A urethral stricture develops in the urethra, i.e. the tube which carries urine from the urinary bladder to the exterior where it is eliminated from the body.
In a healthy individual, the urethra is wide enough for the urine to flow through freely. A stricture is the narrowing of the urethra; consequently, the flow of urine gets slightly or severely limited.
A urethral stricture develops when there is scarring in the urethra and as a result the urethra narrows. A urethral stricture restricts the urinary flow from the urinary bladder and triggers a host of medical problems in the urinary tract – inflammation or infection.
What Causes Urethral Stricture Disease?
- The most significant cause of a stricture in the urethra is inflammation of the tissue or the presence of a scar tissue. Scar tissue may develop due to various factors. Young boys who have a hypospadias surgery (i.e. surgical intervention to rectify an under-developed urethra) and men who have penile implants have a lot more risk of developing a stricture.
- A straddle injury is a very common kind of trauma which is known to cause urethral stricture. Straddle trauma occurs when you fall on a bicycle bar or get hit in the scrotum.
- Pelvic fracture, insertion of a catheter, radiation, and surgery carried out on the prostate are other important causative factors.
- Potential, but a seldom seen cause is the presence of a tumor mass situated in close proximity to the urethra.

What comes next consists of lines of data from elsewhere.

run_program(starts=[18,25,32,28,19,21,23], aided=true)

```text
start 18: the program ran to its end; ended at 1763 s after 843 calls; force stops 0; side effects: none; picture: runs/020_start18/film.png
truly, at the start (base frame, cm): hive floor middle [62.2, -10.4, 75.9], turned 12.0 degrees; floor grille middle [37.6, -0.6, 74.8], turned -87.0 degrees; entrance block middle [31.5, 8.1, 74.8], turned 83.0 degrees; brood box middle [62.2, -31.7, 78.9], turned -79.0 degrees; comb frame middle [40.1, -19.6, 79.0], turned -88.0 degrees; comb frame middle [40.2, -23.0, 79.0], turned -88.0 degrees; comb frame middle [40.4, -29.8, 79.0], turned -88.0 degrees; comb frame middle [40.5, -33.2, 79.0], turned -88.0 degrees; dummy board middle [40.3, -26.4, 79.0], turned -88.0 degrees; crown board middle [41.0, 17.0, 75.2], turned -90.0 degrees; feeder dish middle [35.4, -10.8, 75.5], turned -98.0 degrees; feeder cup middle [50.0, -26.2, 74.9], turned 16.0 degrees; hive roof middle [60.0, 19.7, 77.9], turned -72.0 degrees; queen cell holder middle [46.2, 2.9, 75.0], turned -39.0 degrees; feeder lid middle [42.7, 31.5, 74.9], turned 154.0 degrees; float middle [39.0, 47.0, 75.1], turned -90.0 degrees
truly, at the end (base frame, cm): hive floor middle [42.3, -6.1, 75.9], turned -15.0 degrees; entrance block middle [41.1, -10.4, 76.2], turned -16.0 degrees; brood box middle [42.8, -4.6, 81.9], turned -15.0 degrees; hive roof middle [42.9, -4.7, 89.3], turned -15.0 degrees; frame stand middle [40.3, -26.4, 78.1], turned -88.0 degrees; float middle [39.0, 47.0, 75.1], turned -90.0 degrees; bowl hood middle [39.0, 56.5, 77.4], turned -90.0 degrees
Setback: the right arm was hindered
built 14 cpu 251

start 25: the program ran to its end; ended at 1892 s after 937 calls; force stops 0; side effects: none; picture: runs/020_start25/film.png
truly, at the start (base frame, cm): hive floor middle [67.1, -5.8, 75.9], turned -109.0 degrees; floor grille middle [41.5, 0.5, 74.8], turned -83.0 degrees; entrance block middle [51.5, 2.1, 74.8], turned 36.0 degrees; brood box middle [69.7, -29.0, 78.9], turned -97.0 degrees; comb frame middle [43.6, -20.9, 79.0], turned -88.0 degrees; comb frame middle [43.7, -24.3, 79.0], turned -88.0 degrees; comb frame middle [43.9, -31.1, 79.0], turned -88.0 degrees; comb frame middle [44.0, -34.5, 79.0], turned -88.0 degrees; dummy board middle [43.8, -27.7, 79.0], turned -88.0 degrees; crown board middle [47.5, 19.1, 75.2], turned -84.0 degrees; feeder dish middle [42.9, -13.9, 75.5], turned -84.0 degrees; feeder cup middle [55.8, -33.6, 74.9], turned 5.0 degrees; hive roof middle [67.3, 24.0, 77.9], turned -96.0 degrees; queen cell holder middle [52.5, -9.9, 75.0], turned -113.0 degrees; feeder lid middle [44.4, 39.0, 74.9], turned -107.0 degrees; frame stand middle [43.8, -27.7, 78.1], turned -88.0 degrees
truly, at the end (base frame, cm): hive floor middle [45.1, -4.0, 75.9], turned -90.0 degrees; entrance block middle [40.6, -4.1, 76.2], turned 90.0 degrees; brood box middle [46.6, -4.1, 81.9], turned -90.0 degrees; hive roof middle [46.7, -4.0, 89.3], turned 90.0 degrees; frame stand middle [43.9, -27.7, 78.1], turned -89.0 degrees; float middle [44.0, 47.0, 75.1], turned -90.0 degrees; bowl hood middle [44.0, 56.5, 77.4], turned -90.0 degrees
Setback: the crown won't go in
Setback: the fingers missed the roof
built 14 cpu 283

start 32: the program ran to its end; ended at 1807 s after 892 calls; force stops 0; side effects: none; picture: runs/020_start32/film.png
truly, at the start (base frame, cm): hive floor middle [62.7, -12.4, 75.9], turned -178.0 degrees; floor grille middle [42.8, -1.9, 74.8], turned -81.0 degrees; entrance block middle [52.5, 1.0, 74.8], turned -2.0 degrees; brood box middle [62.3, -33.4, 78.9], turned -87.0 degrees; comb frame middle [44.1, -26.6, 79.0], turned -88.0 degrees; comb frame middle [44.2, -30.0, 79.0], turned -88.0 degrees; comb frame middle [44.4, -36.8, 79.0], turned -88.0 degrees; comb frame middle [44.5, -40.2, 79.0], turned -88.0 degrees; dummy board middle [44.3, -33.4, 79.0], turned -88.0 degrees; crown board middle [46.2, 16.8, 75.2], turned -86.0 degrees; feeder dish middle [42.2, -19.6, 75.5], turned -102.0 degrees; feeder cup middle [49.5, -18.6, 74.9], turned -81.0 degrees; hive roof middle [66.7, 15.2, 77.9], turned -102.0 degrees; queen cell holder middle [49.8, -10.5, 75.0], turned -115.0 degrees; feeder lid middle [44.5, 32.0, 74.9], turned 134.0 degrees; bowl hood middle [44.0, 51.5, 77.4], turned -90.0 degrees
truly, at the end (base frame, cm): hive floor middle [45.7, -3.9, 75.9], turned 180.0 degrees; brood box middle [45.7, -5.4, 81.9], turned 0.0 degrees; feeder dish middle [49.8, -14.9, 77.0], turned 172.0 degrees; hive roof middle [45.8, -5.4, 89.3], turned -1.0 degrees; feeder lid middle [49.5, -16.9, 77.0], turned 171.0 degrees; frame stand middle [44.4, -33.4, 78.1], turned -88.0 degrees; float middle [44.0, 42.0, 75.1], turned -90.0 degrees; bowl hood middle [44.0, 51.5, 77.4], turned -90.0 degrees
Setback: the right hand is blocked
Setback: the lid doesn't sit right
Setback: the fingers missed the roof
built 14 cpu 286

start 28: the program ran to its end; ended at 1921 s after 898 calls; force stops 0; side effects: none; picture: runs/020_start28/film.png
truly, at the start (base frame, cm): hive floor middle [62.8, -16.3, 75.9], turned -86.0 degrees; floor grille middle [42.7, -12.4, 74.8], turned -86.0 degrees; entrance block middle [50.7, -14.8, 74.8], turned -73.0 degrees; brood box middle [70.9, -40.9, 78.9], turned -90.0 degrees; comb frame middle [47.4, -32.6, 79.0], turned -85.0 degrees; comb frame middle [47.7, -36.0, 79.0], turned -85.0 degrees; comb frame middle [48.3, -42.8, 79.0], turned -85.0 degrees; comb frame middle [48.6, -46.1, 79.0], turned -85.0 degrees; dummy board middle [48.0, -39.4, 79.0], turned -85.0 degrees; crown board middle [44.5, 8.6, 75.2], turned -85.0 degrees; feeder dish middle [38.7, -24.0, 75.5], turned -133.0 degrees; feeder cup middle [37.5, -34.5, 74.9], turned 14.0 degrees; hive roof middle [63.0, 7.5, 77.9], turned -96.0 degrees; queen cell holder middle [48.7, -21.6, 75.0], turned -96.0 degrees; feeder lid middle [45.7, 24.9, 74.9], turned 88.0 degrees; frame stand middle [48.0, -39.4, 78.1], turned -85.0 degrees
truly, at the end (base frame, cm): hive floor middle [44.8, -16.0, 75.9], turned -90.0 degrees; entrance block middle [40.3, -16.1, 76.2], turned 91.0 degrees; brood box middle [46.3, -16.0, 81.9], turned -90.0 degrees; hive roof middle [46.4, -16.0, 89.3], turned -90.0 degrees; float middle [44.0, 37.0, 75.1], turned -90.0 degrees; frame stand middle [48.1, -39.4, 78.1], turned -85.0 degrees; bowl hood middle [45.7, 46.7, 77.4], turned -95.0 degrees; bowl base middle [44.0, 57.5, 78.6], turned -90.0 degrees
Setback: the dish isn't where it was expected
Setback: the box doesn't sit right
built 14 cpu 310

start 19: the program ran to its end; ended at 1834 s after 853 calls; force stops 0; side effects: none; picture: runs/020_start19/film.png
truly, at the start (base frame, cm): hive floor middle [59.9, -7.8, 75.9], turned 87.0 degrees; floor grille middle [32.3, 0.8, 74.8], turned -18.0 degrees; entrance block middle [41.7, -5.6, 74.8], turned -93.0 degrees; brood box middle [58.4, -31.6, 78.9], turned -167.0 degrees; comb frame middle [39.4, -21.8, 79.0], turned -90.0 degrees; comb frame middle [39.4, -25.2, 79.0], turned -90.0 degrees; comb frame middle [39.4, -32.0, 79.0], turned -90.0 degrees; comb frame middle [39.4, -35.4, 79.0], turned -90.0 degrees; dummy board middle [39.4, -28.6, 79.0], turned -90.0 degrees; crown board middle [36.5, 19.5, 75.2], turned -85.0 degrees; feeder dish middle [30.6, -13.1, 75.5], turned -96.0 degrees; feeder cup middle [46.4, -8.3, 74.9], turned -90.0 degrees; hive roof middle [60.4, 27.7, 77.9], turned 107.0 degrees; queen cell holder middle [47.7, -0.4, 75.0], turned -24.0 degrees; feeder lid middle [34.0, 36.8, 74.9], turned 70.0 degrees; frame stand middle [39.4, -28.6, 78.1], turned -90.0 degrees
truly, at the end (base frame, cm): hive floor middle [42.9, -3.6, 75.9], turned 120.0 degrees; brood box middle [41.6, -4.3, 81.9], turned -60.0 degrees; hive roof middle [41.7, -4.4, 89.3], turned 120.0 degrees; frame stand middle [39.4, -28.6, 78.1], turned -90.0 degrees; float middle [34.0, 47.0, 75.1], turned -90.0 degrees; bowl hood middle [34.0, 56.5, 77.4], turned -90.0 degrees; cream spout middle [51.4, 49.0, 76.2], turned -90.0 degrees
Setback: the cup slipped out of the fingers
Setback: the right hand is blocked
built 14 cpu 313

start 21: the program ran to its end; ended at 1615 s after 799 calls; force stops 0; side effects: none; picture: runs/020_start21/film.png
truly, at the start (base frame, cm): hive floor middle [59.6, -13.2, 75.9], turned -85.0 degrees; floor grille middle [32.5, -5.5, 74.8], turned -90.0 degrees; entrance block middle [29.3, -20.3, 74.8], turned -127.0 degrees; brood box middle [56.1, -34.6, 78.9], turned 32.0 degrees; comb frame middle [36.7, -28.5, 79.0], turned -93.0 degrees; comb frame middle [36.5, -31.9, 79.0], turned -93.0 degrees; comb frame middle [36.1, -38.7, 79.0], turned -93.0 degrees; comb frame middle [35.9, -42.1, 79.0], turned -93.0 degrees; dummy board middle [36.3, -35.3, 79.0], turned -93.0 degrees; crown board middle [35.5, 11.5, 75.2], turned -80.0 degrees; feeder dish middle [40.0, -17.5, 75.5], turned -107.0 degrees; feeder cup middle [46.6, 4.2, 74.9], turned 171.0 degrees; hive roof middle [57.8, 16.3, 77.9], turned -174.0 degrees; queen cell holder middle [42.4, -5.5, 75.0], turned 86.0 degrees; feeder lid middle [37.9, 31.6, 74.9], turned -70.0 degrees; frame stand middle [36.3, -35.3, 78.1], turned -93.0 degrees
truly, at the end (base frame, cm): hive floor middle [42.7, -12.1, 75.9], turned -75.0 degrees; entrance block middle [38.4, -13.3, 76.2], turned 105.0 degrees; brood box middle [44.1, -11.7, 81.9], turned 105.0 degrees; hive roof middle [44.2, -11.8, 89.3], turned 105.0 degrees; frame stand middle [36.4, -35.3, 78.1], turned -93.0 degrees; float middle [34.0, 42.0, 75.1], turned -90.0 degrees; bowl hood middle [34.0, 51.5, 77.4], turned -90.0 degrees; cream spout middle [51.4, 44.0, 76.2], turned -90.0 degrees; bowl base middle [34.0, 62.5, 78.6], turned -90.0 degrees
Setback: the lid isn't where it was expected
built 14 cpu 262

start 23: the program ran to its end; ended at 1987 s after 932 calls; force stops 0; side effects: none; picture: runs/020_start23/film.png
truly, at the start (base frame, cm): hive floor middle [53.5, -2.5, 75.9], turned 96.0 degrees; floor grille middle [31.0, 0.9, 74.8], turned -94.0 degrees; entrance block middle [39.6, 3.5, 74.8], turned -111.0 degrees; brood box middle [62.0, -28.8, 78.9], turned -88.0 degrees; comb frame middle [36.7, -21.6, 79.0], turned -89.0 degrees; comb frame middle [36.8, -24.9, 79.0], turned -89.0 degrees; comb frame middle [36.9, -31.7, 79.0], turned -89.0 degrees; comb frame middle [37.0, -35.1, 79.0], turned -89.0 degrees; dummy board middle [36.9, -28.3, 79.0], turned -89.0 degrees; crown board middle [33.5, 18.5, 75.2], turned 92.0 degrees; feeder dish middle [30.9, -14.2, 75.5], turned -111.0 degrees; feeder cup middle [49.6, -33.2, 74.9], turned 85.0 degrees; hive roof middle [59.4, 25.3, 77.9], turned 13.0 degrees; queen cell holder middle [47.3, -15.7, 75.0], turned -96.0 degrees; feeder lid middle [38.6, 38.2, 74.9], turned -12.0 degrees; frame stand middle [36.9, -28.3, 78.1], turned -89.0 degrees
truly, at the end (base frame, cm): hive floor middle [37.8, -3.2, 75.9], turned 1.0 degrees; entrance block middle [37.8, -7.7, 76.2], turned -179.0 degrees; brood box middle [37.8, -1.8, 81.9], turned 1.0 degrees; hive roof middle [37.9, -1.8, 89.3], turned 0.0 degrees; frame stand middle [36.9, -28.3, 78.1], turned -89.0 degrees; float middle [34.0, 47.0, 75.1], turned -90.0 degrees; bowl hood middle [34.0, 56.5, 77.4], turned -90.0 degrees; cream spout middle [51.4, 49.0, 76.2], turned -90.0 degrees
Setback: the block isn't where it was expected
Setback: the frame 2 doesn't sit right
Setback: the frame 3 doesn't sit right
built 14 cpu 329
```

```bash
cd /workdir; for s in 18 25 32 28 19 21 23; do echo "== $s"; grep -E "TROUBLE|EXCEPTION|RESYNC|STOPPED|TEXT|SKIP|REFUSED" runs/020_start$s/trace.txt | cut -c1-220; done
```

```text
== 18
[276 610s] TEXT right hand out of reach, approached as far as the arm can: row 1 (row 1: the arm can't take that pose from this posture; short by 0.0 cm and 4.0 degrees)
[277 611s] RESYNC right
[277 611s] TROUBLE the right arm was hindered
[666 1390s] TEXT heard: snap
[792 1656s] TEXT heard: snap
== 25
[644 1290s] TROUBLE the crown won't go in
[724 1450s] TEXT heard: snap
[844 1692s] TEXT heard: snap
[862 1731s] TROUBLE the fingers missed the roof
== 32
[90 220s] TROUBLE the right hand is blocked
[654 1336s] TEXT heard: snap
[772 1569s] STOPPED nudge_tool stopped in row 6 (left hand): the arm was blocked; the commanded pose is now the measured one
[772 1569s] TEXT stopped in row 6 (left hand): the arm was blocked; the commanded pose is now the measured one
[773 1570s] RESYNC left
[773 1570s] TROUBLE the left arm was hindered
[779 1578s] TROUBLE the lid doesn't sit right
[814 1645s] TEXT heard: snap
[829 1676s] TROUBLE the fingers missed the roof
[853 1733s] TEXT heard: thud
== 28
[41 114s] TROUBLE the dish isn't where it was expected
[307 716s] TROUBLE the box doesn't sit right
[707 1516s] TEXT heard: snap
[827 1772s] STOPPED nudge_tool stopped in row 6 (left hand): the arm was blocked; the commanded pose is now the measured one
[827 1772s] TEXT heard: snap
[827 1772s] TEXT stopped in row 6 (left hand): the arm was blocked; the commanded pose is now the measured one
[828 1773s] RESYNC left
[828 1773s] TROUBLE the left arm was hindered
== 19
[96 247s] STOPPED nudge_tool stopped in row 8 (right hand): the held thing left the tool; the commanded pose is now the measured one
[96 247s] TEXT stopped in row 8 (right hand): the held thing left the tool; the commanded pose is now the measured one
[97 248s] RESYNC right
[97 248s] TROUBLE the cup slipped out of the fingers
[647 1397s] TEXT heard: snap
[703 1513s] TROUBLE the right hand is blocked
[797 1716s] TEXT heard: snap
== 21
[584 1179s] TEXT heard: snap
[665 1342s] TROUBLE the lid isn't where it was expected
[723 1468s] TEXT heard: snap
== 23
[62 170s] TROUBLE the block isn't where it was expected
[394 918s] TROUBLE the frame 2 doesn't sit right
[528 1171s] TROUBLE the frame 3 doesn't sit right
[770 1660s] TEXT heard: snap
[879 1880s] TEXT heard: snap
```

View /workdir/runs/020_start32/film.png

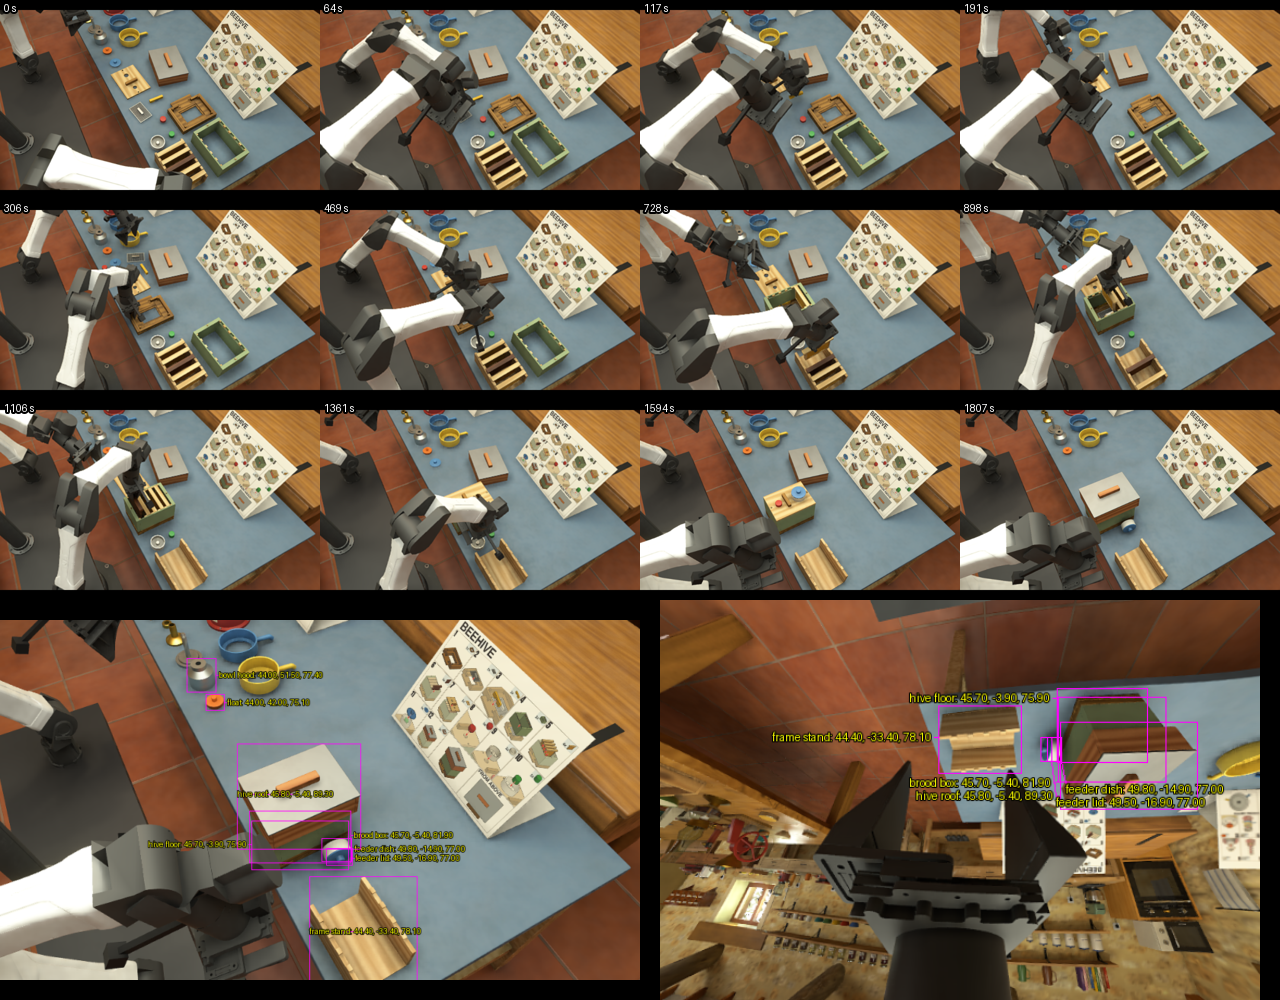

- Untreated and neglected urinary tract infections as well as sexually transmitted infection – gonorrhea causes urethral stricture too.
Symptoms Of Urethral Stricture
A urethral stricture manifests as:
- Reduced flow of urine or decrease in the volume of urine.
- Pain and discomfort whilst urinating.
- Sudden and frequent urges to pass urine.
- Incontinence of urine, i.e. inability to control urination.
- Pain in the lower abdomen.
- Urethral discharge.
- Swelling of the penis.
- Presence of blood in the semen and / or urine.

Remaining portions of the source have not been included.